Their concerns didn't really centre on reconstructing economic life as the foundation of the peace.

Keynes argued, "Reparation was their main excursion into the economic field".

Assessing prospects for renewed production and exchange he thought post-war Europe's currency situation - the inflation problem - was a key.

His sharp, insightful, often sardonic indictment of the settlement is highly instructive; well worth careful periodic re-reading.

"Lenin is said to have declared that the best way to destroy the capitalist system was to debauch the currency. By a continuing process of inflation, governments can confiscate, secretly and unobserved, an important part of the wealth of their citizens. By this method they not only confiscate, but they confiscate arbitrarily; and, while the process impoverishes many, it actually enriches some," he wrote.

"The sight of this arbitrary rearrangement of riches strikes not only at security, but at confidence in the equity of the existing distribution of wealth. Those to whom the system brings windfalls, beyond their desserts and even beyond their expectations or desires, become 'profiteers,' who are the object of the hatred of the bourgeoisie, whom the inflationism has impoverished, not less than of the proletariat.

Utterly disordered

"As the inflation proceeds and the real value of the currency fluctuates wildly from month to month, all permanent relations between debtors and creditors, which form the ultimate foundation of capitalism, become so utterly disordered as to be almost meaningless; and the process of wealth-getting degenerates into a gamble and a lottery."

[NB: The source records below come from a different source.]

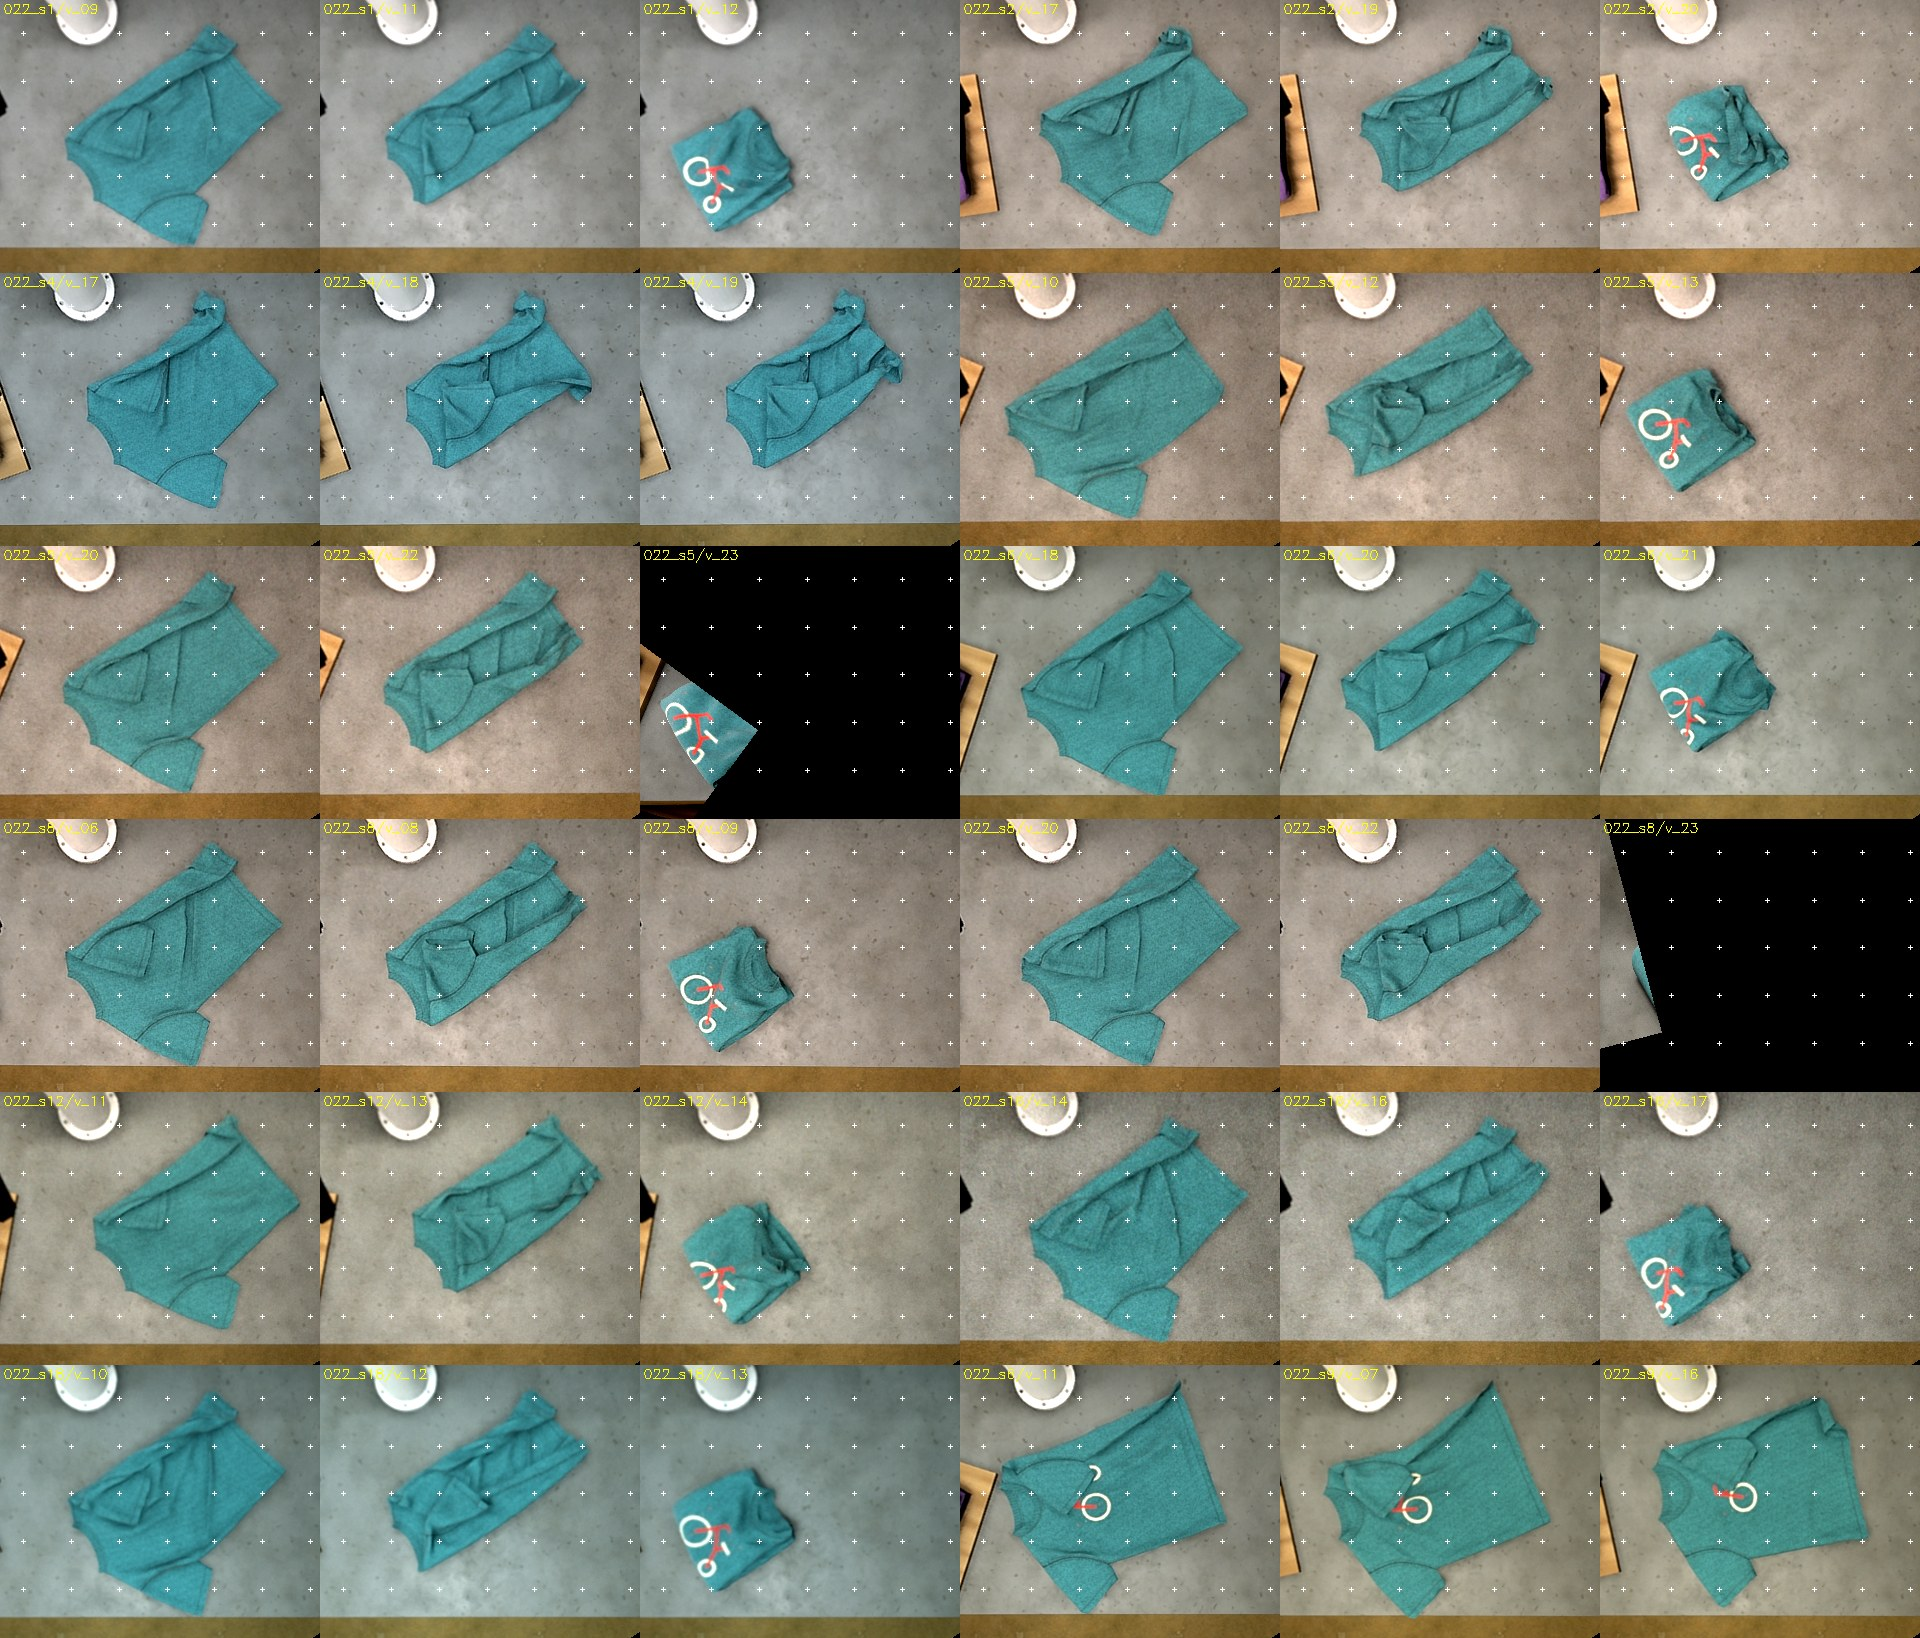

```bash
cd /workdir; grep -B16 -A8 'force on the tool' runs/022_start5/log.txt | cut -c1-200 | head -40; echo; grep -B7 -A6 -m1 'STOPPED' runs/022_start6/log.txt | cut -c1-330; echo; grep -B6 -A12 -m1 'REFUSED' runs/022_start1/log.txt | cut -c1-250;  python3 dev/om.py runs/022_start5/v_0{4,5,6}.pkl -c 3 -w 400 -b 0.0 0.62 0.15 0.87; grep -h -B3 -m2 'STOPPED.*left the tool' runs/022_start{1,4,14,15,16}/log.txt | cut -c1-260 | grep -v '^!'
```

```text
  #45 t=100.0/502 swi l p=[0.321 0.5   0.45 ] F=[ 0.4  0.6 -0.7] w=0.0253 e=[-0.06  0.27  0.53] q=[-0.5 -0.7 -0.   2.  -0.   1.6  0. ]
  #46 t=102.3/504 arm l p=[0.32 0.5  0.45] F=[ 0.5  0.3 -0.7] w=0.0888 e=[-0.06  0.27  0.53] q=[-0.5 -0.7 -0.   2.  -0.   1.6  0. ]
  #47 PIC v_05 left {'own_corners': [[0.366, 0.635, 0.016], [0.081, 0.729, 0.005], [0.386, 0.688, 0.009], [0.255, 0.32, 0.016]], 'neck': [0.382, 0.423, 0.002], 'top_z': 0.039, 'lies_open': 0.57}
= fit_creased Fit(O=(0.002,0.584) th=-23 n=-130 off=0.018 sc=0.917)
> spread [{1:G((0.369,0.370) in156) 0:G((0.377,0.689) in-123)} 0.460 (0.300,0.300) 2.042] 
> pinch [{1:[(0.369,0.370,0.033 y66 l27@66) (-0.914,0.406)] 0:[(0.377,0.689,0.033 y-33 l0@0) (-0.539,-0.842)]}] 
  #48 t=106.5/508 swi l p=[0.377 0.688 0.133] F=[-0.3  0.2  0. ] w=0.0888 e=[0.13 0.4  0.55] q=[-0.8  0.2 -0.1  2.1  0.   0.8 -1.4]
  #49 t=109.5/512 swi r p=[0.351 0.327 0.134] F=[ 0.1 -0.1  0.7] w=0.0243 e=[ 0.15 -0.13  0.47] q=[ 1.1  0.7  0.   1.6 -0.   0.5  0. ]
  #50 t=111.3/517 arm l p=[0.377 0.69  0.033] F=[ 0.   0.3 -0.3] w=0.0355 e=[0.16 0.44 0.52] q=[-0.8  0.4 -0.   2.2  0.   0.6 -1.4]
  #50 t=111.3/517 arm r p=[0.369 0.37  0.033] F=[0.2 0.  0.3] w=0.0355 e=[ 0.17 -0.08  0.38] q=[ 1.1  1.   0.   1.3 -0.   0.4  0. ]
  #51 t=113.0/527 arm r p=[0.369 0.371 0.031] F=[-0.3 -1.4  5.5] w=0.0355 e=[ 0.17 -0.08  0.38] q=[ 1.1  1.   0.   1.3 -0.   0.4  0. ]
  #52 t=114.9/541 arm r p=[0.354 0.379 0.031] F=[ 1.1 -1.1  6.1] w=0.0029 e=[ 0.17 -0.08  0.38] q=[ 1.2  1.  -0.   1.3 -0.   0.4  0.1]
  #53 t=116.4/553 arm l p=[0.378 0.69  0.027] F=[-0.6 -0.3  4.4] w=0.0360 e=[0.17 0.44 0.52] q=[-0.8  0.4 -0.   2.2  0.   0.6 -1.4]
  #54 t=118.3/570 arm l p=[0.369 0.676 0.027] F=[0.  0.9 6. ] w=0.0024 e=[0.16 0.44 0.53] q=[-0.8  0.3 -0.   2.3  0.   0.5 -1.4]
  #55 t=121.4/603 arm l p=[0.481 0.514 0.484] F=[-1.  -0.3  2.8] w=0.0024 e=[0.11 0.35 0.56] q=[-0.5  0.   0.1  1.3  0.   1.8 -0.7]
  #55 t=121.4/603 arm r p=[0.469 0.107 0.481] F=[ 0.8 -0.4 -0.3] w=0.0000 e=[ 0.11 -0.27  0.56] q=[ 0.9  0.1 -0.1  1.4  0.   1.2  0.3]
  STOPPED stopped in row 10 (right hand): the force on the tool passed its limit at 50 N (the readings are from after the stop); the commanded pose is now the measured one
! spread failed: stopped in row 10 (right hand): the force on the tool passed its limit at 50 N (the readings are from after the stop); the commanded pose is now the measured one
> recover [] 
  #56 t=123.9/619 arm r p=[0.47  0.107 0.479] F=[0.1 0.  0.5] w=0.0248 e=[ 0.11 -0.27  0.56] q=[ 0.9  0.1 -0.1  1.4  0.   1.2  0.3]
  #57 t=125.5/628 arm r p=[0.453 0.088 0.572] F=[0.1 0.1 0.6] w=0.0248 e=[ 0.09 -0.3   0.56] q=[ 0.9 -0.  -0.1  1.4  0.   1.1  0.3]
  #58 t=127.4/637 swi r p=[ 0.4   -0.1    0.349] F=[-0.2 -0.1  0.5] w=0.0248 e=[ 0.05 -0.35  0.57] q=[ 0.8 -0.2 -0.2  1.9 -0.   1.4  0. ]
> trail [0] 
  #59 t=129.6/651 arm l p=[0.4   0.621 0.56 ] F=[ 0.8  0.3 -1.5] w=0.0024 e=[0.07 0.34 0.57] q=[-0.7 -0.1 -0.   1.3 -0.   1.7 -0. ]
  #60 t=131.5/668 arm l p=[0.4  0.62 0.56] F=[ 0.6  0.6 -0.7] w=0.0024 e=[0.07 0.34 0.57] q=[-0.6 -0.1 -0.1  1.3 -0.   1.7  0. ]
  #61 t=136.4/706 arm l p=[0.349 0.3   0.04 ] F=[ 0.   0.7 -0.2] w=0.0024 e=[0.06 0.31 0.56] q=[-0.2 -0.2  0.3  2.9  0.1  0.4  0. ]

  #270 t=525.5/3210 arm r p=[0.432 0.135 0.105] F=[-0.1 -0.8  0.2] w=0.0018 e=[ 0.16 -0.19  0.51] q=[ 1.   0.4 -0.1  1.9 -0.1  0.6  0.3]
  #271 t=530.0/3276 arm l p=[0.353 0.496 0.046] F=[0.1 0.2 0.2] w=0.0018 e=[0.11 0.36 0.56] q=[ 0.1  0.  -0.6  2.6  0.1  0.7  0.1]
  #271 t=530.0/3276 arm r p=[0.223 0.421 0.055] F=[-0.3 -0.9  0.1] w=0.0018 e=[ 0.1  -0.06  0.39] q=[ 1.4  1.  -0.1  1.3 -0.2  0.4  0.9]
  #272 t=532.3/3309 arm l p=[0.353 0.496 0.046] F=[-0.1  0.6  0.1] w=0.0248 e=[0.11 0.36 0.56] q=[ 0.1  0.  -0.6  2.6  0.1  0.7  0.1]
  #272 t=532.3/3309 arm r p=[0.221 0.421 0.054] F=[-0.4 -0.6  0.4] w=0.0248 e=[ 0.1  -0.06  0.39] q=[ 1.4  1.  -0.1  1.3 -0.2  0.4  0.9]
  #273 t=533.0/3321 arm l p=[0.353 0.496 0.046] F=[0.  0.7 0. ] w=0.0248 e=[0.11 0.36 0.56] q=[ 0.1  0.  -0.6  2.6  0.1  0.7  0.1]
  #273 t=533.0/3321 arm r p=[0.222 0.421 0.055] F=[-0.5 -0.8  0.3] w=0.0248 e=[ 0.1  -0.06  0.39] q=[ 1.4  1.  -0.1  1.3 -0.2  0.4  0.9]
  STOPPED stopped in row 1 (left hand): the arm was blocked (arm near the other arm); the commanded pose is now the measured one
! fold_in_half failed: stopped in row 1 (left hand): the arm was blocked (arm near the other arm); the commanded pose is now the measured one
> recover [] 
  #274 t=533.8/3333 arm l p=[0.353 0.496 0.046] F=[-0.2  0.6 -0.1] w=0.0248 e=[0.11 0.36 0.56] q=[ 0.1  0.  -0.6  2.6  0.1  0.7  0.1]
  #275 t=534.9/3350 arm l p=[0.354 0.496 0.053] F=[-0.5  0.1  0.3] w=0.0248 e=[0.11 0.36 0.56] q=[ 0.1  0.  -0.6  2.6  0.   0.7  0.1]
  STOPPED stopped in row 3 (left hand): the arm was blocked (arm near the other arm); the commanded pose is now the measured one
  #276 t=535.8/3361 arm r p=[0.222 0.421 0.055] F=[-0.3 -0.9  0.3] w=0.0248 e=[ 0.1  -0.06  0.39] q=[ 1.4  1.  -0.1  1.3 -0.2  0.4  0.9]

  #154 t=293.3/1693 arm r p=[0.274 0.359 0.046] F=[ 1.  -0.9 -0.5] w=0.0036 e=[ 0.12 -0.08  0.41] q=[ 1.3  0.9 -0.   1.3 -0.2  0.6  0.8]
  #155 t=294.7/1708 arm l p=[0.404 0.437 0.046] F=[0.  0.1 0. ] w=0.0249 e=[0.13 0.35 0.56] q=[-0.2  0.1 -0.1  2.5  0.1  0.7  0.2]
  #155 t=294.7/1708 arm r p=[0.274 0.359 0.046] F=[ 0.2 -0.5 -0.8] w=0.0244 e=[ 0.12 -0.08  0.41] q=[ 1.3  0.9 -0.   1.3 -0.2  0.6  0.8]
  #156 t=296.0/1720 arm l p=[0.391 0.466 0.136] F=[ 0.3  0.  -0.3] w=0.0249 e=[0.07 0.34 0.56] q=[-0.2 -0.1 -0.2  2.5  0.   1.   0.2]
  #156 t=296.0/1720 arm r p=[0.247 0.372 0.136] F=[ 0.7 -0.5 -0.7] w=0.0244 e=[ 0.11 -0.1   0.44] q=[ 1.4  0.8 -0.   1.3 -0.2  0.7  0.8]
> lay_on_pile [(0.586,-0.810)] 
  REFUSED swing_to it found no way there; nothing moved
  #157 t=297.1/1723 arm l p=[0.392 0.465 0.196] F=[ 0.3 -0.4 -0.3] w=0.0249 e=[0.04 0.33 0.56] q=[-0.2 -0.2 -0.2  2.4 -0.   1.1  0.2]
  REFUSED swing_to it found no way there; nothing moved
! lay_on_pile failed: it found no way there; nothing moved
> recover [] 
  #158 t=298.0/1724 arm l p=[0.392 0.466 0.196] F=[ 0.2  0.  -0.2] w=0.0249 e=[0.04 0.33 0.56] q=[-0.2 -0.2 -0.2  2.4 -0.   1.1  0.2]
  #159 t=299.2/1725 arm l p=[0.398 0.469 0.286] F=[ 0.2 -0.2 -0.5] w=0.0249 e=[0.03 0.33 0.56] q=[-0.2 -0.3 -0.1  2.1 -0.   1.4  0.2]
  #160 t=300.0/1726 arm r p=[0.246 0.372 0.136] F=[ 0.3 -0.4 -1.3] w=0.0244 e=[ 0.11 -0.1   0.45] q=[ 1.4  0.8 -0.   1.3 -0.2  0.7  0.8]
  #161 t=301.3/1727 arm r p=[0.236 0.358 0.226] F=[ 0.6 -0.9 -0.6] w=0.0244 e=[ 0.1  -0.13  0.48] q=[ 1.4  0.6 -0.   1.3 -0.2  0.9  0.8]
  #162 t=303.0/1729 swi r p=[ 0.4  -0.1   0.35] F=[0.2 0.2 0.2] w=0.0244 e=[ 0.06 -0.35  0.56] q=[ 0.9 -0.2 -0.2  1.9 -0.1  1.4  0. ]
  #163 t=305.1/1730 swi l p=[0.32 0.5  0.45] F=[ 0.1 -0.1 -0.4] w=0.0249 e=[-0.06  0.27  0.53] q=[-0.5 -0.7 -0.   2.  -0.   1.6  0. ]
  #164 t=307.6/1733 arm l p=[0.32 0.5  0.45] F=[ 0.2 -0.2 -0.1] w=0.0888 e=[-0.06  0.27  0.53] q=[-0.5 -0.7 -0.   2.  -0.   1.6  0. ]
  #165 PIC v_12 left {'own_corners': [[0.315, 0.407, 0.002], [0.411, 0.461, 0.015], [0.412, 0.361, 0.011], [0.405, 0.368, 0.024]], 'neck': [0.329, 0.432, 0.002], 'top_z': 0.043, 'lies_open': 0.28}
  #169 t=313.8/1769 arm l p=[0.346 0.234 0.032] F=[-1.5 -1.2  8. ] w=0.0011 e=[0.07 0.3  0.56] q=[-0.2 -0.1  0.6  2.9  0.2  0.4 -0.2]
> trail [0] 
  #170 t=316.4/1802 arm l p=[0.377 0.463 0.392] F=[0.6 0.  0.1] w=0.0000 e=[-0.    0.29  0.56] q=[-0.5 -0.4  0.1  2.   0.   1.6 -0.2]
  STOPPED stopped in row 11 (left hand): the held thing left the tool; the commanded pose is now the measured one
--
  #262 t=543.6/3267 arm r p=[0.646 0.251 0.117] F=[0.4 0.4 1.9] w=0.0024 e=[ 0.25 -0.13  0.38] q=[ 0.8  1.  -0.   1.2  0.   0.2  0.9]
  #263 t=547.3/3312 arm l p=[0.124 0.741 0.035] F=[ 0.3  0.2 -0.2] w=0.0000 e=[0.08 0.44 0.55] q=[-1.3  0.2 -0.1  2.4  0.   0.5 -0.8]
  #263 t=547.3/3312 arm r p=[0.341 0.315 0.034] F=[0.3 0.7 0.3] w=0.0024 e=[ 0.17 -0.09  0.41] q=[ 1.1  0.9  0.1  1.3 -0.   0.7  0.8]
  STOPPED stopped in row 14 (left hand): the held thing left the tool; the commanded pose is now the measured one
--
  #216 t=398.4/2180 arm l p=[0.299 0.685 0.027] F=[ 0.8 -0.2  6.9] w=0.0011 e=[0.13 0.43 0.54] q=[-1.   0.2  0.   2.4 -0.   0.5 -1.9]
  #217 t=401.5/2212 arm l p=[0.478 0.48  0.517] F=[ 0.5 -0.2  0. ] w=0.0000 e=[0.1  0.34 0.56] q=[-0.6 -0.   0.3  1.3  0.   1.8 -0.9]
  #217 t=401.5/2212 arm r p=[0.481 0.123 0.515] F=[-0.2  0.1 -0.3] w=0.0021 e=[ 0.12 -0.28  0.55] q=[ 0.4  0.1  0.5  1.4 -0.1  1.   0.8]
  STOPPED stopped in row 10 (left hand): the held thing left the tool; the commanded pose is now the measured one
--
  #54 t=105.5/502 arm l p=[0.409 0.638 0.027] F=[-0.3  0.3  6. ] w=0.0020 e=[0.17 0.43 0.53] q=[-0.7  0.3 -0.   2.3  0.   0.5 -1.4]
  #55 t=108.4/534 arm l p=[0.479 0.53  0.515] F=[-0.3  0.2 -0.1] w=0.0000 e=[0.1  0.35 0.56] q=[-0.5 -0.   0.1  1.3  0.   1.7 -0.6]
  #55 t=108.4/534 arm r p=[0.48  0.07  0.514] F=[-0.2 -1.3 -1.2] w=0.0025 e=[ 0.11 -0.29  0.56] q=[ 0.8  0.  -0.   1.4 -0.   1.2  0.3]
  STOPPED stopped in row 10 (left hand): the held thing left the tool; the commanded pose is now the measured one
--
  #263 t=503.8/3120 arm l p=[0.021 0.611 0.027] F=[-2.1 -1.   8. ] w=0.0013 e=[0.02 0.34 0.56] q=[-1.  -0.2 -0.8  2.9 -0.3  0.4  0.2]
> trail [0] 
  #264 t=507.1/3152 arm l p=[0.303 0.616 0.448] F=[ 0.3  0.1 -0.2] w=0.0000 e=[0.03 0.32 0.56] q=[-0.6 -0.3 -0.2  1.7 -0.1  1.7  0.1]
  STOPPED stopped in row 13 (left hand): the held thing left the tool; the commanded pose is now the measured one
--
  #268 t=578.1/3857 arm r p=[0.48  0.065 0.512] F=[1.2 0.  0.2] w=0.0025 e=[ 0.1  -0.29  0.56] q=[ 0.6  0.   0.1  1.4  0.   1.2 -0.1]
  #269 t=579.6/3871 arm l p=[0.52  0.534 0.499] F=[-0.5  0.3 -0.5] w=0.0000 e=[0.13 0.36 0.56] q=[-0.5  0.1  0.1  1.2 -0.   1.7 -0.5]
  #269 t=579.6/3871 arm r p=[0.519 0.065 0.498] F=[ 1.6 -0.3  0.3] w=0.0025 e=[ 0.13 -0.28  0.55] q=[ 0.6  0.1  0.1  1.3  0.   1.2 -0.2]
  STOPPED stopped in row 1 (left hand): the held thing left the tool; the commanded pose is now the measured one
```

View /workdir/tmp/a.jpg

"Lenin was certainly right. There is no subtler, no surer means of overturning the existing basis of society than to debauch the currency. The process engages all the hidden forces of economic law on the side of destruction, and does it in a manner which not one man in a million is able to diagnose."

Keynes decided to use his huge influence to avoid the destruction. Some may argue with him on moral or ideological grounds, but realism played a big part in his comments.

He was convinced that the "immense accumulations of fixed capital which, to the great benefit of mankind, were built up during the half century before the war, could never have come about in a society where wealth was divided equitably.